Я совершенно не помню, как возникла идея завести собаку. Помню лишь, как реализовала это решение, обещая будущему еще тогда мужу в ответ на его согласие полный уход за псом и вечное рабство во всех его тайных пожеланиях. Надо ли говорить о том, что я нарушила оба этих обещания.

Тогда мы снимали квартиру, еще еще меньше той, из детства Думаю, что меня отговаривали все, но это лишь усиливало мою решимость. Вот так в нашем доме появился Фокс, крошечный щенок таксы, помещавшийся на ладошке и пахнувший материнским молоком. Первую же ночь он провел в нашей кровати и поселился там навсегда. Лишь последние пару месяцев перед смертью, будучи слепым, глухим и ослабевшим настолько, что не мог с нее даже спуститься (забирался туда он последний год, скуля рядом с ней и ожидая, пока чьи-то руки его потащат вверх), он покинул свое любимое местечко. Тогда он вновь стал пахнуть, как щенок. Время словно собралось в кольцо для него, а мне остались воспоминания о самом удивительном существе в моей жизни.

Индивидуальными особенностями этого пса (я буду кратка здесь в описании видовых свойствах такс, могу лишь посоветовать вам завести их, если вам надоели полы, двери, обувь, мебель, а у вас не поднимается рука поменять их на что-то новенькое, впрочем к новенькому вы просто перестанете успевать привыкать, если решитесь на эту чудесную породу) были его крайнее дружелюбие к незнакомцам, как приходящим в дом, так и встреченным на улице (исключение при этом составляли две категории – некоторые пожилые люди и пьяные, всем своим видом он демонстрировал, что разорвет их на части, если мы только дадим ему волю) вкупе с серьезной агрессией в адрес своих хозяев: у каждого из нас сохранилась метка от его зубов. Я убеждена, что он считал нас с мужем низшими существами, приставленными к нему, чтобы его жизнь была полна вкусностей, развлечений, а также, чтобы мы согревали его телами в запоздалый отопительный сезон. И он был абсолютно прав.
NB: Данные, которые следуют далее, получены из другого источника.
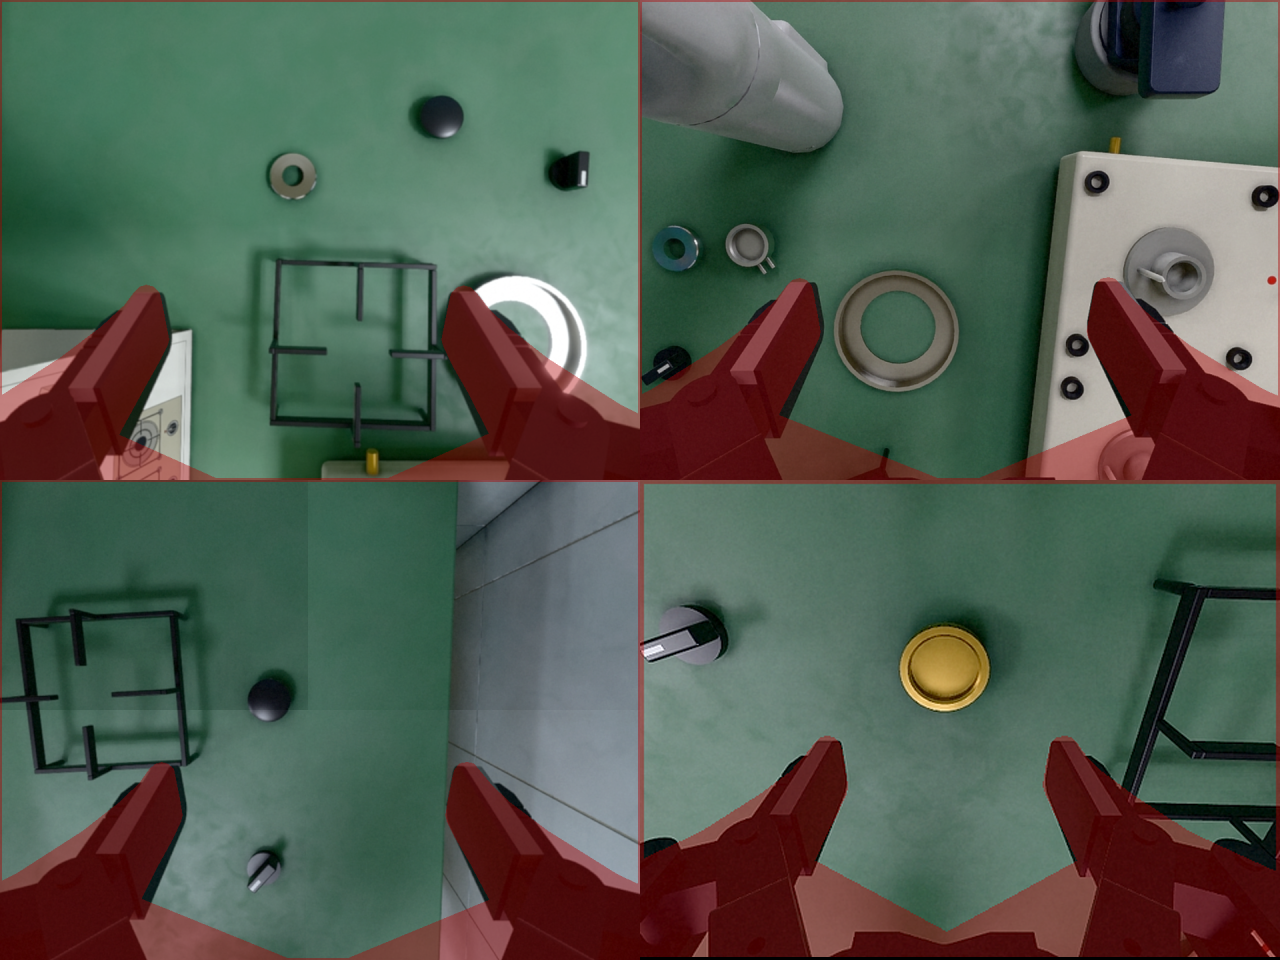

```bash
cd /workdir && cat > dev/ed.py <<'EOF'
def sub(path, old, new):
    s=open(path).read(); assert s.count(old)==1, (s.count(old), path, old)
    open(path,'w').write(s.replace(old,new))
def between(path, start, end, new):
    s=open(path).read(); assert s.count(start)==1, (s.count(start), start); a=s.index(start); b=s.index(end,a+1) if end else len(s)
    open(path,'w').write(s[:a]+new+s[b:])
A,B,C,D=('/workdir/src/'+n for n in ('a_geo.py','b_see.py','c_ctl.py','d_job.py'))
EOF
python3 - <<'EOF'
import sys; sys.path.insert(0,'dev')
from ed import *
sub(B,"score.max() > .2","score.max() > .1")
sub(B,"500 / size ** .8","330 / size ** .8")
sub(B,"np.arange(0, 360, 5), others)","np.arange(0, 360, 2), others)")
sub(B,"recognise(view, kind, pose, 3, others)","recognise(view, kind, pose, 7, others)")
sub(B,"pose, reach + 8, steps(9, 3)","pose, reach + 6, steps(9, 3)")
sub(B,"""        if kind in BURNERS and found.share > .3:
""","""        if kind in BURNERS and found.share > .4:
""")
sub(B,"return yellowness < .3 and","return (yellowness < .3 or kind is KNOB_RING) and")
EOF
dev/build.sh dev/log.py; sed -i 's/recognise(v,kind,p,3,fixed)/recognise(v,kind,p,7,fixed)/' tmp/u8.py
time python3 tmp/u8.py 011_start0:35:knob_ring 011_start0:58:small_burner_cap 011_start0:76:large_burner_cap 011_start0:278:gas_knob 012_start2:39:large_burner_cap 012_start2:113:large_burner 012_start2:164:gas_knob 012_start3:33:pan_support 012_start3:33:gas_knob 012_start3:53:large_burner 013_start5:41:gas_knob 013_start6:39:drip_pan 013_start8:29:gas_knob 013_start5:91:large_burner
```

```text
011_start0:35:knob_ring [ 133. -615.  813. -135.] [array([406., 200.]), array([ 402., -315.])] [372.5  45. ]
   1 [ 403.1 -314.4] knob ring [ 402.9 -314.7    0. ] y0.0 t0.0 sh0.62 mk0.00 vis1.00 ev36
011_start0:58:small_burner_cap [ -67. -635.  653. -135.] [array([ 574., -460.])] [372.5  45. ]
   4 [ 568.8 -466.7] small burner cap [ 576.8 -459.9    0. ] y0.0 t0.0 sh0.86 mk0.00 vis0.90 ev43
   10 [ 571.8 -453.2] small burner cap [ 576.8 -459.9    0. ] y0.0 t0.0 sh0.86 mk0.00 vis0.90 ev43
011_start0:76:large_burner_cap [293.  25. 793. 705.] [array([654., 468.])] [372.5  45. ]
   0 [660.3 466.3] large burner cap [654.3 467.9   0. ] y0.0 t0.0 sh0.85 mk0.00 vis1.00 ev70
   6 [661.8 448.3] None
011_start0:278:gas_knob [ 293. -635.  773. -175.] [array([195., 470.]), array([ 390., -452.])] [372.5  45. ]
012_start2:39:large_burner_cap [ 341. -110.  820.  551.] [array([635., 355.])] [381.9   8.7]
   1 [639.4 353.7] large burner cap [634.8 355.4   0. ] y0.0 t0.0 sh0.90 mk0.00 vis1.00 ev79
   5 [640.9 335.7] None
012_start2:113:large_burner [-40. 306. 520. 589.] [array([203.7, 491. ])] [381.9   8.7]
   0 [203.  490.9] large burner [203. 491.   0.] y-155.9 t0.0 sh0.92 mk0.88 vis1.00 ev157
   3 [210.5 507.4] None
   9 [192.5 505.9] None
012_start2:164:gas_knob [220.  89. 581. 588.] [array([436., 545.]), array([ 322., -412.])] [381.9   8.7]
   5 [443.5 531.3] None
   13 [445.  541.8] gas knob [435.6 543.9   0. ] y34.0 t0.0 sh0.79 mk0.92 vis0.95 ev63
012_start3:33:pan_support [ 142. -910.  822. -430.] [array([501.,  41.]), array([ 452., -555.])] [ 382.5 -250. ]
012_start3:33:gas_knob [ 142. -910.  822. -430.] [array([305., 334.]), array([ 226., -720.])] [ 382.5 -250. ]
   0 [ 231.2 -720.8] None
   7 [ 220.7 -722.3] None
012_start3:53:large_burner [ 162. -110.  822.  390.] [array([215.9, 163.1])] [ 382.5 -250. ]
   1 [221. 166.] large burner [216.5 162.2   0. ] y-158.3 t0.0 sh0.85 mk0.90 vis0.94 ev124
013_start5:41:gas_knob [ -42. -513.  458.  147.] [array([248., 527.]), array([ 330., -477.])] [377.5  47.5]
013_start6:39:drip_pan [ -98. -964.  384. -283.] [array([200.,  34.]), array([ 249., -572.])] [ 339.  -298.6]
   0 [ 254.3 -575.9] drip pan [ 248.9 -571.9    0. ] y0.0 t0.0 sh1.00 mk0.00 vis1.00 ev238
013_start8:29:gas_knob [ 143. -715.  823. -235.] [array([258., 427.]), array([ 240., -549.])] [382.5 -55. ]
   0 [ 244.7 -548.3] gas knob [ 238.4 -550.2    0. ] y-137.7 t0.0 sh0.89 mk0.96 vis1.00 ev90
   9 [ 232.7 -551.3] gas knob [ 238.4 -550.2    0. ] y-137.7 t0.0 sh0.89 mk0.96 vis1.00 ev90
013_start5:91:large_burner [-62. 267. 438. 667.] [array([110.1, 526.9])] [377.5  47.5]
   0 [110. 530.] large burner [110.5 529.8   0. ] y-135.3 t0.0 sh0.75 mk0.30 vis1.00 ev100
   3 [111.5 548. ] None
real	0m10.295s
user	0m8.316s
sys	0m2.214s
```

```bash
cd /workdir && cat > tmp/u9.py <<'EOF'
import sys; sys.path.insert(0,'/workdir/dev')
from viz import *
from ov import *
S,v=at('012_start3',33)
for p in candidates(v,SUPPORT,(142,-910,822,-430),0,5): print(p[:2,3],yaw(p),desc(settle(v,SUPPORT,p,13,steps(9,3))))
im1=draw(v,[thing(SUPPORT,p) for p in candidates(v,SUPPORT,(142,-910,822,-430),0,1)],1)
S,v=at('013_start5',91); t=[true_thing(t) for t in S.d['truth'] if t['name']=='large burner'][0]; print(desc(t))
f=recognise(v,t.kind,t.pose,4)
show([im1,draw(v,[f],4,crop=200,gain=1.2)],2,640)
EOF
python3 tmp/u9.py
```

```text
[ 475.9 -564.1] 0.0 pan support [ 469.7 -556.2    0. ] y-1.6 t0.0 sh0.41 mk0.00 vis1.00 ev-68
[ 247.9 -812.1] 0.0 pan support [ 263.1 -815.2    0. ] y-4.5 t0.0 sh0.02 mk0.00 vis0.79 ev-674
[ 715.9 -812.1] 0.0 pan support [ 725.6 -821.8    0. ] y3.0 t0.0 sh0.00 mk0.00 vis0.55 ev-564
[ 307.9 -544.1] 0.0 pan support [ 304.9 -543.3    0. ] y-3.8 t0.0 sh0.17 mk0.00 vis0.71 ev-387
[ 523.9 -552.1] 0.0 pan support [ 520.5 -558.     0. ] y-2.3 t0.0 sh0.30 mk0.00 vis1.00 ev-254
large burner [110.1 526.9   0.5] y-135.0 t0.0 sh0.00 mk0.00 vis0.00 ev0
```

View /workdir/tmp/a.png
Здесь я приведу лишь одну историю, во многом отражающую всю последующую жизнь с ним. Я была беременна, а значит, ему было два года. К тому моменту он привык, что когда я дома (я работала по сменному графику два – два), то нахожусь в его полном распоряжении и обязана по первому требованию выходить с ним по нужде. Для этого были заготовлены разные виды скулежа: от выдерживаемого мной, хотя и с усилием, до вынуждающего подчиняться немедленно. Так как при нашем с мужем отсутствии на работе, он ни разу не сделал ни одной лужи, то физические возможности терпеть у него присутствовали. Когда я была дома, он требовал прогулки каждые два часа и получал, как вы уже поняли, их в полной мере. А сейчас я ждала ребенка и мне (это не-воз-мож-но!) требовалось его переучить.
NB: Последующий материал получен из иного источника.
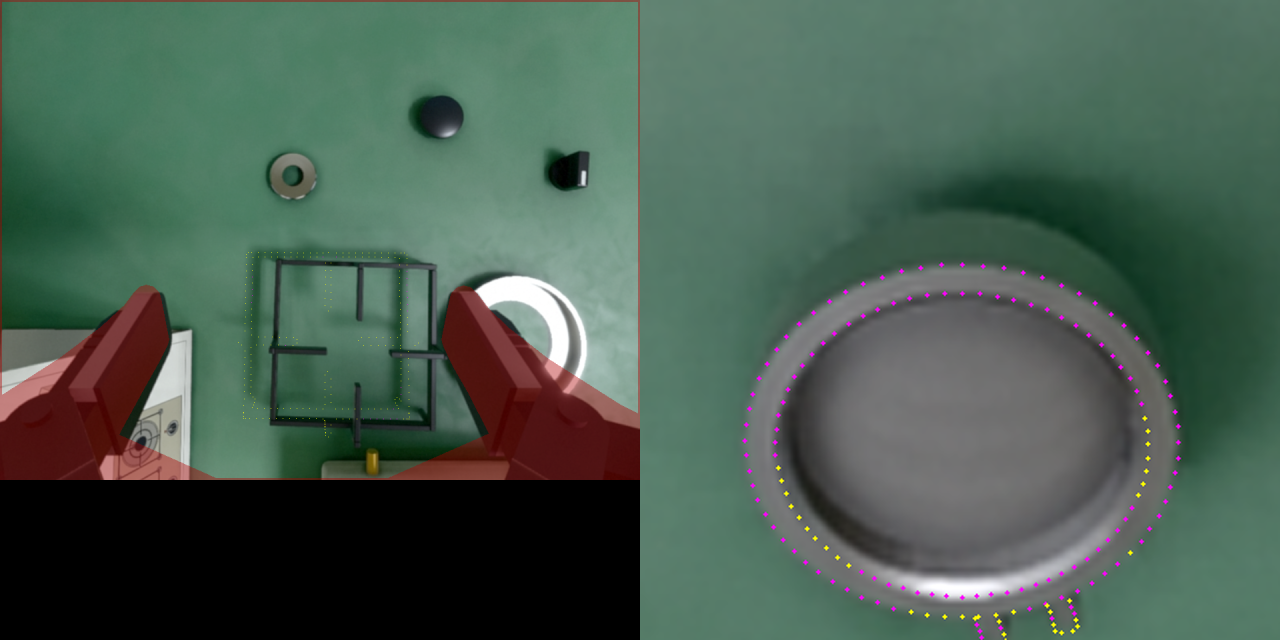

В первый год своей жизни, когда он начал уничтожать квартиру, прорыв в новом раскладном кресле нору и разрыв линолеум на кухне, тем самым приведя к «выбирай, или я или он» от мужа, я отвоевала собаку, обещав нанять ему инструктора. У нас не было машины и денег на такси. Не знаю, каким чудом мне удалось договориться с инструктором о выездах на дом. К счастью, рядом с домом был огромный стадион – по совместительству площадка для обучения собак. К его приходу Фокса надо было довести до той степени голода, чтобы он подчинялся. Выпрашивая еду, он использовал свою беспроигрышную систему скуления. Первым сдался муж после нескольких бессонных ночей и совершенно ни к чему не приводящих занятий. Фокс остался дома, идея дрессировки была пересмотрена.

Вот эту собаку мне нужно было научить терпеть молча. В его поведении была удивительная особенность: звуки появлялись, стоило мне присесть или прилечь, в общем, начать бездельничать. Когда я спала или была занята делом, он стойко молчал. Помню, стоящую себя у гладильной доски с секундомером. Я десятый, а после – сотый раз переглаживала распашонки, некогда служившие мне самой, изображая деятельность для моей собаки, и ежедневно выходя с ним на прогулку на десять минут позже, чем накануне. Однажды первая прогулка совпала с приходом с работы мужа. Это была победа.